In December I spent three weeks in Somaliland, testing the possibility of restoring and domesticating Yeheb, a food and fodder crop which grows well in very dry conditions. It is one of those plants that has not found enough interest outside its indigenous habitat. Historically Yeheb used to flourish in the Haud or Savannah pastoralist grassland of northern Somalia, which is now autonomous Somaliland.
As a result of the scoping mission that we conducted in May 2015, the Yeheb project team decided that there needed to be a trial planting mission tied in with the autumn rains and harvest season. At this time the ground is wet and Yeheb reseeds itself naturally. At the same time as we made the decision, we heard that our application for three years’ funding from the Darwin Initiative had been turned down. We did not know where the funding for the trial planting phases would come from. After much prayer we felt that, if it was the right thing to do, a way would be shown to us.
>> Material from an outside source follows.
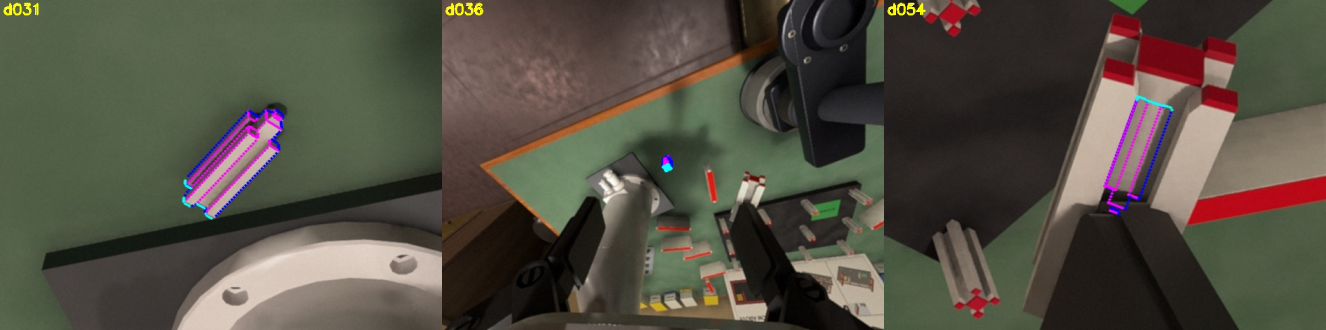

In August 2015, I reconnected by phone with Mahdi Jim’ale who back in 2013 had taken me to visit a farm outside Mogadishu, Somalia, where domesticated Yeheb has been growing since 1985. Mahdi offered to explore the possibility of growing seedlings in his home town of Guriel in Galgaduud, the central region of Somalia, during the autumn harvest season in October. We decided that a sample of seedlings and seeds should be prepared from this harvest for our project collaborators to trial plant in Somaliland in December.
Suddenly the planning just fell into place. Mahdi delivered 55 seedlings, 50 kg of seeds and 100 kg of soil from the area where plant the grows. This soil is essential for planting as it contains fungi which help the new seedlings to grow. The shipment travelled by road to Burao town, the centre for the Yeheb project in Somaliland. Our local coordinator received it and I flew to Somaliland to help with the planting. The mission was wholly financed by donations from three members of the project. Without this we could not have undertaken this important trial planting phase.
Six ecologically different sites were chosen for the trial. At each of the site, students, community groups or civil society organisations led both the planning and planting. At site one, on the campus of the University of Burao, the undergraduate students were fully engaged in the project as part of their final year assignments.
For me the most enriching experience of the mission was having Mahdi with us to advise and give guidance during planting. Mahdi is from a part of Somalia where conflict still flares up intermittently, and with which the population of Somaliland has little interaction. To have Mahdi, as a southerner, donating seeds and seedlings to fellow Somalis in Somaliland, which before 1991 was the northern part of the Somali Republic, was an exemplary gesture of peace and goodwill, in tune with IofC values and the aims of Agenda for Reconciliation.
I left Somaliland after three weeks and the good news that the seedlings were sprouting came a week after I got home. We could not have had a better start to 2016. They are still growing on all six sites.
We are fundraising for the next phase of the project, to attract donors who share our vision and who are prepared to fund us for three years.